Agriculture Research Institute

Sydnee Winbush Helps Discover Bacteria That Degrade Pesticides

 

​Sydnee Winbush grew up in the Moreno Valley in Southern California. Always interested in life sciences, she took an advanced placement human anatomy and physiology class in high school. All the laboratory classes she was taking and her watching “Untold Stories of the ER” on TV convinced her she should go to medical school. Admitted by CSU and University of California schools, the biology major chose California State University, Monterey Bay. She liked the location, weather and how welcomed she felt there.

Winbush took a biochemistry class with CSUMB instructor Dr. Arlene Haffa and was invited to work in Dr. Haffa’s lab. Winbush’s first research project, co-funded by the CSU Agricultural Research Institute (ARI), focused on pesticide bioremediation. When insecticides are used to control pests in agricultural crops, they can end up in the soil. Over time, sunlight and microbial activity degrade the insecticides. Haffa’s team hypothesized that if they could select bacteria that were particularly good at degradation, bacterial strains could be used to help rid soils of pesticide residues. They knew that most bacterial species cannot break down insecticides, but a few can, and these were the ones they wanted to identify.

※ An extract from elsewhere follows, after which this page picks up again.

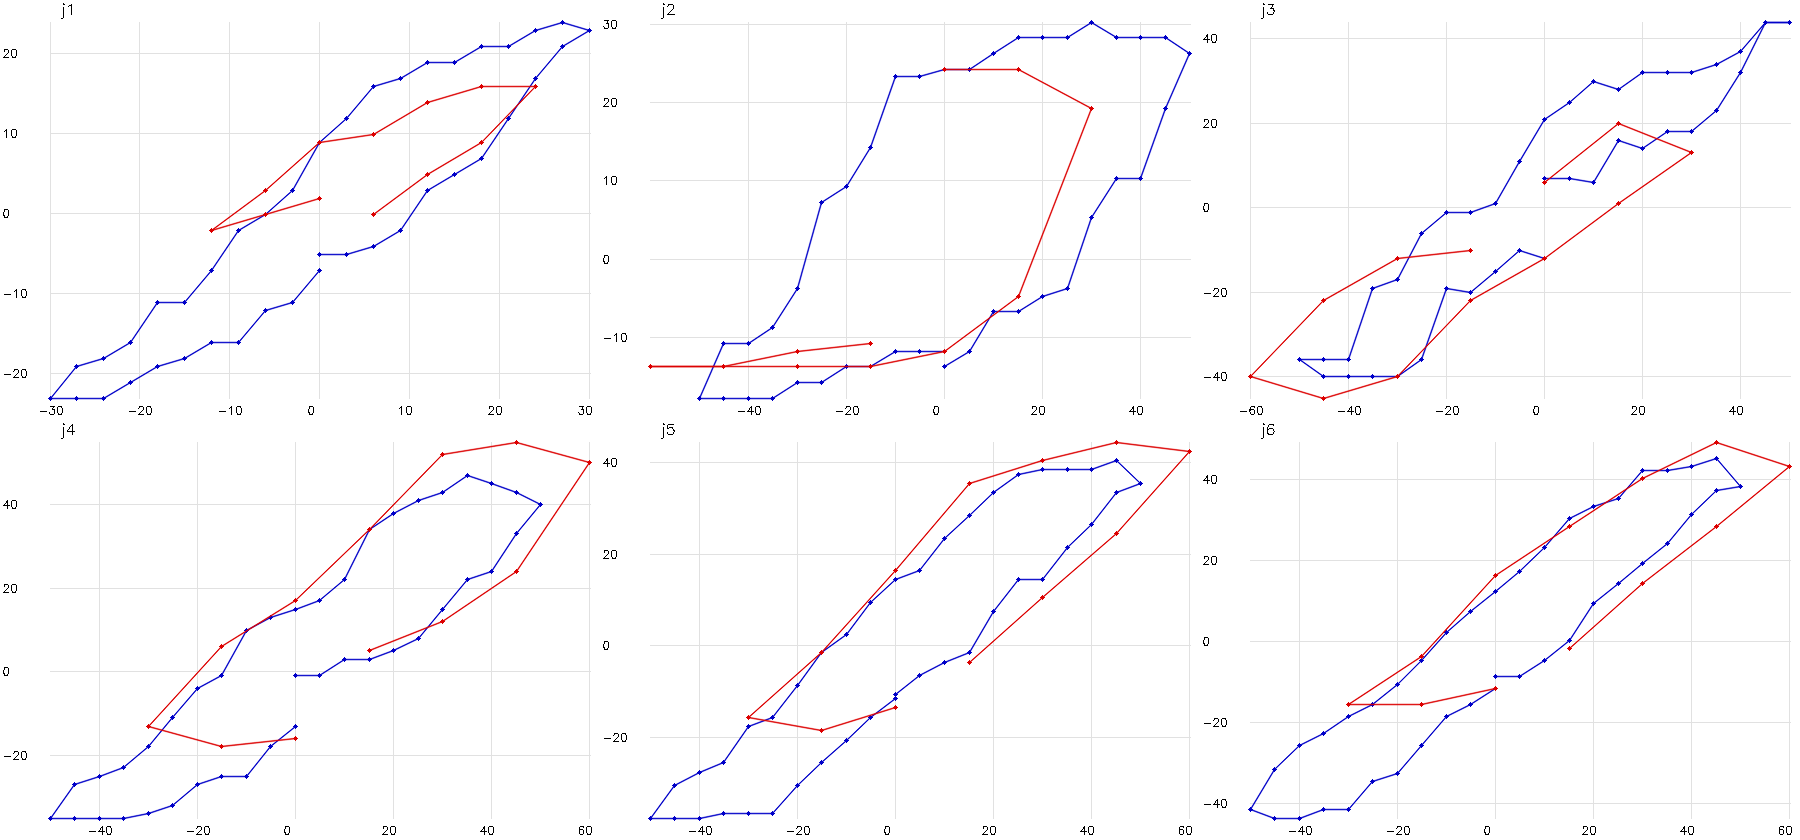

Haffa’s team is working with Dr. Nathaniel Jue, also at CSUMB, who is using metagenomics and bioinformatics to identify the pesticide-degrading bacteria and discover the genes and metabolic pathways that allow these bacteria to live in pesticide-laden soils. This research is on-going, but they have already identified several bacteria taxa that appear to have pesticide degrading capabilities. 

Winbush worked on a second project co-funded by the ARI in which the team monitored soil anaerobic disinfestation. The idea was to force the soil to become anaerobic, which they theorized would decrease or eliminate pathogens. They accomplished this by adding a carbon source (rice bran), a potassium nitrate solution to the soil, and covered it with a thin plastic film to promote high temperatures (solarization) and inhibit oxygen, and left it on the field for three to six weeks. During this process, they monitored the gases emitted, as well as any greenhouse gases or volatile compounds emitted from the soil.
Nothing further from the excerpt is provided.